Sur les préjudices :
4. En premier lieu, l'article L. 121-12 du code des assurances prévoit que : " L'assureur qui a payé l'indemnité d'assurance est subrogé, jusqu'à concurrence de cette indemnité, dans les droits et actions de l'assuré contre les tiers qui, par leur fait, ont causé le dommage ayant donné lieu à la responsabilité de l'assureur. ". Il résulte de ces dispositions que la subrogation légale de l'assureur dans les droits de l'assuré ainsi instituée est subordonnée au seul paiement à l'assuré de l'indemnité d'assurance en exécution du contrat d'assurance et ce, dans la limite de la somme versée. L'assureur qui demande à en bénéficier peut justifier par tout moyen du paiement d'une indemnité à son assuré.
En ce qui concerne l'agence bancaire CCM Dupuy :
5. Il résulte de l'instruction qu'une quittance subrogative a été signée entre la société d'assurances du Crédit mutuel Iard et l'agence bancaire CCM Dupuy le 5 mars 2021, pour un montant de 4 744,08 euros, correspondant à l'indemnité consécutive aux dégradations commises durant la manifestation des " gilets jaunes " du 22 décembre 2018, telle qu'évaluée par le rapport d'expertise du 25 novembre 2019. Dès lors que la société d'assurances du Crédit mutuel Iard démontre, contrairement à ce qu'indique le préfet en défense, avoir versé à son assurée la somme de 4 744,08 euros, elle a droit au remboursement de cette somme sur le fondement de l'article L. 211-10 du code de la sécurité intérieure.

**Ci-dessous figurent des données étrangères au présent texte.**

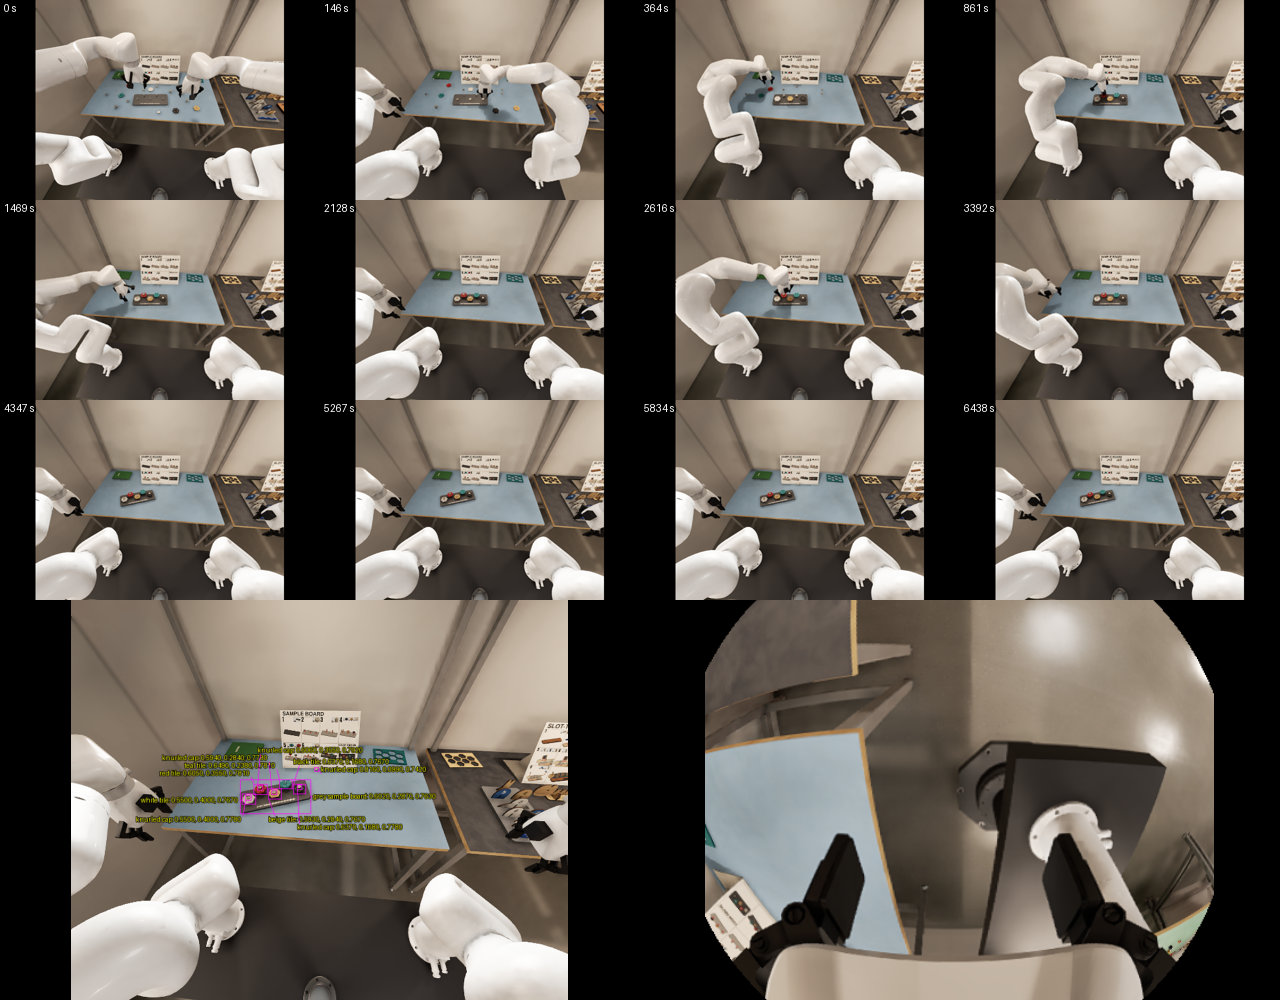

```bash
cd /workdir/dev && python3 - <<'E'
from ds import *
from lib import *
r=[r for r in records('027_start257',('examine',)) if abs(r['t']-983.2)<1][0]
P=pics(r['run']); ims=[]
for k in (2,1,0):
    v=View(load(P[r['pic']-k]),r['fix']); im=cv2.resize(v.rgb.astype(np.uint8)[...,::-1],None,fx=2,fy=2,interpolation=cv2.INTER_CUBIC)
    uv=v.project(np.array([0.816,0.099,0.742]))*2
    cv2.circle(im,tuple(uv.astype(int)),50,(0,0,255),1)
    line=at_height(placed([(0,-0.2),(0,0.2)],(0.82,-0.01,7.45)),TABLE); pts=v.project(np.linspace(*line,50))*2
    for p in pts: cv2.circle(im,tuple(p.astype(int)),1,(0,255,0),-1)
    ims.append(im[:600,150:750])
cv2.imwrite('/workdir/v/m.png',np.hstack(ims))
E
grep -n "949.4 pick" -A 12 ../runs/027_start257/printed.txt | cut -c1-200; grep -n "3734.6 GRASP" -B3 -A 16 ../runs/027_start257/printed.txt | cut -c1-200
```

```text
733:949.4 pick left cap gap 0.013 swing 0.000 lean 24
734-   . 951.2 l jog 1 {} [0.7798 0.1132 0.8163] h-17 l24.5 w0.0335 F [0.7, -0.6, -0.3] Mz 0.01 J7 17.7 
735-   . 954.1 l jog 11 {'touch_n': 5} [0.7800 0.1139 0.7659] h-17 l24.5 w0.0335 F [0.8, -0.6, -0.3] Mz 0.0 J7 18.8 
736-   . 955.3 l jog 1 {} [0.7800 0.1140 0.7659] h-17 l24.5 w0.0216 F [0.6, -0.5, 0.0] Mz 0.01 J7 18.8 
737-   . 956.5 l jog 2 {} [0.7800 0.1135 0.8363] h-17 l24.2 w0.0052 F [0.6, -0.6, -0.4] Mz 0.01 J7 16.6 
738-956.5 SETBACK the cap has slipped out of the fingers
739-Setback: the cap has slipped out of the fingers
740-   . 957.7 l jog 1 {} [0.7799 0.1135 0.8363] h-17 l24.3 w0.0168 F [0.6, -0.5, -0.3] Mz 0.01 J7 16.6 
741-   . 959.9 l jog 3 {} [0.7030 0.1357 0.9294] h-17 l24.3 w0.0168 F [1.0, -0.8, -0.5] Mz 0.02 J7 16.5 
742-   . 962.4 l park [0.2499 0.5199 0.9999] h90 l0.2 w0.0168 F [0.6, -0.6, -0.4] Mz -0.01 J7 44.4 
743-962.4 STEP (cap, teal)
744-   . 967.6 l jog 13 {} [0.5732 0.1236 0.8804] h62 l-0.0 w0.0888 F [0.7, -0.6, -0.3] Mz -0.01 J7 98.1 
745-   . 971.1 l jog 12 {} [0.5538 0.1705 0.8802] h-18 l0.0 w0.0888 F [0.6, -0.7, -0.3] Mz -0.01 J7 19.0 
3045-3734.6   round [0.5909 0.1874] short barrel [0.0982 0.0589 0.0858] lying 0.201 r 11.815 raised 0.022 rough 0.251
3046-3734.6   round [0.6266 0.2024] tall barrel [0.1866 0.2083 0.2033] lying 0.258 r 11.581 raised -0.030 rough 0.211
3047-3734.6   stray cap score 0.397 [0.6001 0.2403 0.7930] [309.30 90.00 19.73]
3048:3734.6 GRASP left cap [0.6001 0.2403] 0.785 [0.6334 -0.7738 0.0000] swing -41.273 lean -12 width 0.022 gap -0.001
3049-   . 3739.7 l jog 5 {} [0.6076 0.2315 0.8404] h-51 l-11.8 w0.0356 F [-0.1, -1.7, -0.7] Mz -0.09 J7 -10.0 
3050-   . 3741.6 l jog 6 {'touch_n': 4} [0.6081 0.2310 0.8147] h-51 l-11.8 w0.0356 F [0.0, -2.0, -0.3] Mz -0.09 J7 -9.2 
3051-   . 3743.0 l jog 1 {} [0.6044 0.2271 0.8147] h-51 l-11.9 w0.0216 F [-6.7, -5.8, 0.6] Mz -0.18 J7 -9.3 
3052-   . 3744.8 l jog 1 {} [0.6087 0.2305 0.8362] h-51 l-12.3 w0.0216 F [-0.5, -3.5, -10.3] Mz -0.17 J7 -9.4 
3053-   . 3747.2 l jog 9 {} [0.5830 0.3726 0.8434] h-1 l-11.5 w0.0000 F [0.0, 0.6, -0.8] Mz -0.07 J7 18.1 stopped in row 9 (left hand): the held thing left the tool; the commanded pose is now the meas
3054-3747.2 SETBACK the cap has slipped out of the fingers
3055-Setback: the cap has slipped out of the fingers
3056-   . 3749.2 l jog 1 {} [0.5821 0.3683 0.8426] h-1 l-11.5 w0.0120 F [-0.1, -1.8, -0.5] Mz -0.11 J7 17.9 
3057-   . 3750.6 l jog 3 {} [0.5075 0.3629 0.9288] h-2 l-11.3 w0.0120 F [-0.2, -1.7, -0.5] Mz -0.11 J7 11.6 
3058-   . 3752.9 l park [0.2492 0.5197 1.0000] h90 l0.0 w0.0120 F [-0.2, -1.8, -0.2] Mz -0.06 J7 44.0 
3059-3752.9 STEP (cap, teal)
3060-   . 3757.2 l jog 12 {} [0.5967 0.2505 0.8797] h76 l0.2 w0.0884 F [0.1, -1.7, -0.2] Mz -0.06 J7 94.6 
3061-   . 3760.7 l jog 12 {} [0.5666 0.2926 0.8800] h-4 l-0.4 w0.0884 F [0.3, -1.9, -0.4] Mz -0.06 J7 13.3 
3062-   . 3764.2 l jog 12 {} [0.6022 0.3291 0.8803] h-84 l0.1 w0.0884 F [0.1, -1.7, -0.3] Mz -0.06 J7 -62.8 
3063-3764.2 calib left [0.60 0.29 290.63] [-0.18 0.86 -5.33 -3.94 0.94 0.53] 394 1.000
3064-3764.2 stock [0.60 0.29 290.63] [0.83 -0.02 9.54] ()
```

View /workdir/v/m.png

6. Il résulte en outre de l'instruction que la société d'assurances du Crédit mutuel Iard a engagé des frais d'expertise à hauteur de 420 euros afin que les dommages subis par l'agence bancaire CCM Dupuy soient évalués. Dès lors que ces frais d'expertise sont en lien direct avec le fait générateur de responsabilité, la requérante est fondée à en solliciter le remboursement par l'Etat.
7. Il résulte de ce qui précède que l'Etat est condamné à verser à la société requérante la somme de 5 164,08 euros au titre des dégradations subies par l'agence bancaire CCM Dupuy à la date du 22 décembre 2018 et des frais d'expertise.
En ce qui concerne l'agence bancaire CCM Esquirol :
8. Il résulte de l'instruction qu'une quittance subrogative a été signée entre la société d'assurances du Crédit mutuel Iard et l'agence bancaire CCM Esquirol le 16 février 2021, pour un montant de 8 348,86 euros au titre de l'indemnité consécutive aux dégradations commises durant la manifestation des " gilets jaunes " du 22 décembre 2018, telle qu'évaluée par le rapport d'expertise du 27 novembre 2019. Dès lors que la société d'assurances du Crédit mutuel Iard démontre, contrairement à ce qu'indique le préfet en défense, avoir versé à son assuré la somme de 8 348,86 euros, elle a droit au remboursement de cette somme sur le fondement de l'article L. 211-10 du code de la sécurité intérieure.
9. Il résulte en outre de l'instruction que la société d'assurances du Crédit mutuel Iard a engagé des frais d'expertise à hauteur de 420 euros afin que les dommages subis par l'agence bancaire CCM Esquirol soient évalués. Dès lors que ces frais d'expertise sont en lien direct avec le fait générateur de responsabilité, la requérante est fondée à en solliciter le remboursement par l'Etat.
10. Il résulte de ce qui précède que l'Etat est condamné à verser à la société requérante la somme de 8 768,86 euros au titre des dégradations subies par l'agence bancaire CCM Esquirol à la date du 22 décembre 2018 et des frais d'expertise.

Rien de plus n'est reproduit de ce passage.